Seeing that bottle, Bradson’s imagination superimposed upon it Klara’s hand waving a bottle at the waiter, Klara’s fingers tossing a credit card onto a tray; and onto Youngblood’s silent mouthing’s, Bradson added a voice saying We’ll have another and Take both out of that.

Klara’s generosity had not been calculated. When she’d had wealth, she must have seen her wealth as a cup overflowing, a cup she was so eager to hold up to others for them to drink.

Yet—the world has scant space for acts of spontaneous generosity: that was one life-lesson Bradson wished he’d never had to learn. He supposed Dr Hensen hadn’t wanted to learn it either. He had, though. Emphatically, he had. And that must have been what came at Klara with the force of revelation when she’d looked out that second-storey restaurant window.

Evidently Matthias felt he couldn’t refuse the bottle now that it had actually been brought to his table. He went through the ritual of tasting, smelling the cork, accepting. The maitre-d decanted the bottle, the waiter poured.

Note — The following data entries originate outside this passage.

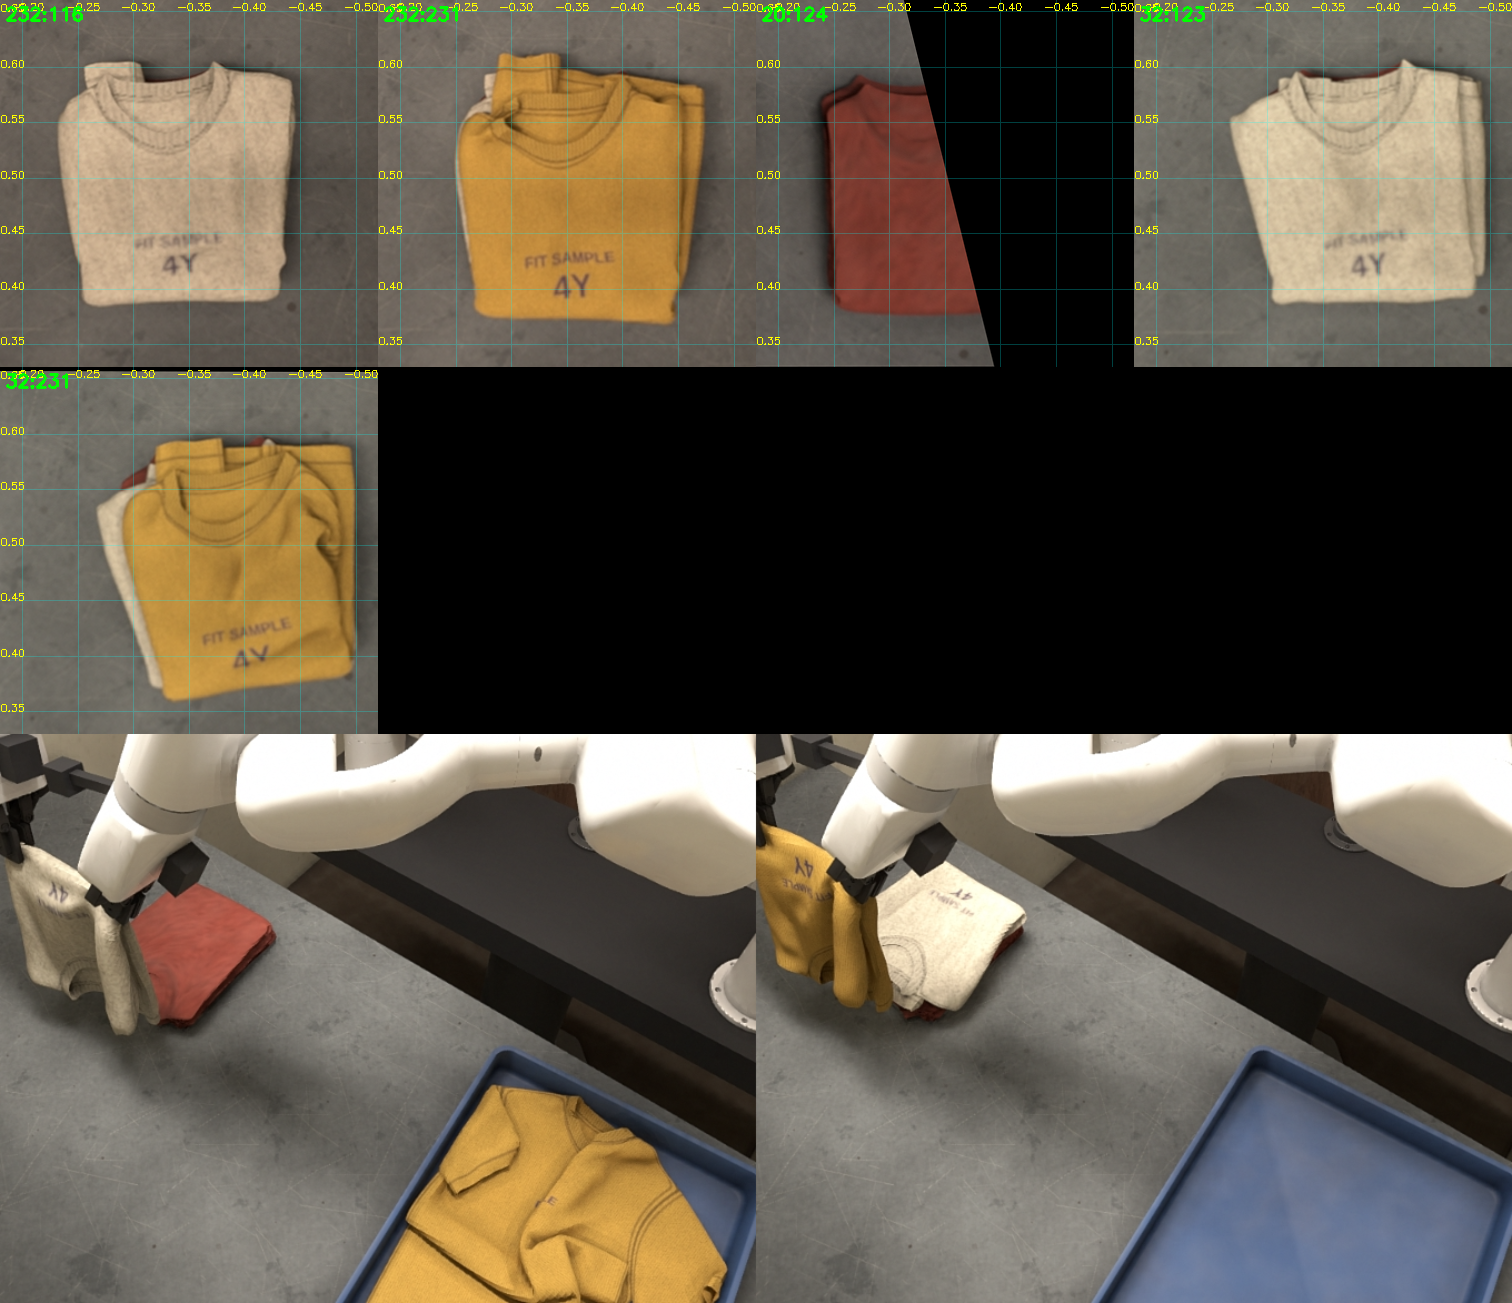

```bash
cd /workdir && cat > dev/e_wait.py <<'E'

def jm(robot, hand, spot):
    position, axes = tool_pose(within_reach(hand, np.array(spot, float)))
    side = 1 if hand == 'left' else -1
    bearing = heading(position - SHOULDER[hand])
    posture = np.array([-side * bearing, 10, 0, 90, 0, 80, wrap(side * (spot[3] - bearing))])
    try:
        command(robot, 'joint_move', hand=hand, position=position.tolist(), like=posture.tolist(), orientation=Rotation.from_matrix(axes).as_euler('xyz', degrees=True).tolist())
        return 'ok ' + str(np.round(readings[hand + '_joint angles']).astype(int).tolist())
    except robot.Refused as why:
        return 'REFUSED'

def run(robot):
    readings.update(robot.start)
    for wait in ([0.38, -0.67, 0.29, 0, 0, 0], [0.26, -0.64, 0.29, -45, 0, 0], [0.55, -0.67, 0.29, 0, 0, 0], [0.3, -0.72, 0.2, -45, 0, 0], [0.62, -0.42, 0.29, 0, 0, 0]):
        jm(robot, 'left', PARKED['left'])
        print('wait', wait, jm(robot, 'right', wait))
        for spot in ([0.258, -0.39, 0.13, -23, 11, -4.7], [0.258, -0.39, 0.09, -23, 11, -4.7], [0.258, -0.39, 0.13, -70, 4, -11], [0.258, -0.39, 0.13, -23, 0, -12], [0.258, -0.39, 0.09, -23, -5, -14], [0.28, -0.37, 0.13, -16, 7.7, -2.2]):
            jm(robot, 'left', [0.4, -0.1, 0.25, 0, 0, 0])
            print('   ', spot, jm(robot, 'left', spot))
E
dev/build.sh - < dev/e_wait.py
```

Bradson drank Youngblood’s wine and he drank more than his share—the moment Richard Youngblood turned from their table, Matthias emptied his glass into Bradson’s.

Along with Youngblood’s wine, Bradson swallowed down a revelation of his own: he was not above Richard Youngblood nor all the Youngbloods of this world—he’d done his share of counting and calculating. To survive, he’d had to.

Well, he had. He’d survived. Time and again he’d been congratulated, he’d had pronounced to him that survival was itself a victory.

Victorious was not how he felt, not with the aftertaste of the Klara’s story staying with him long after the aftertaste of the wine. He knew what survival had cost. Now it seemed to him the more that he’d counted and calculated, the poorer he’d become.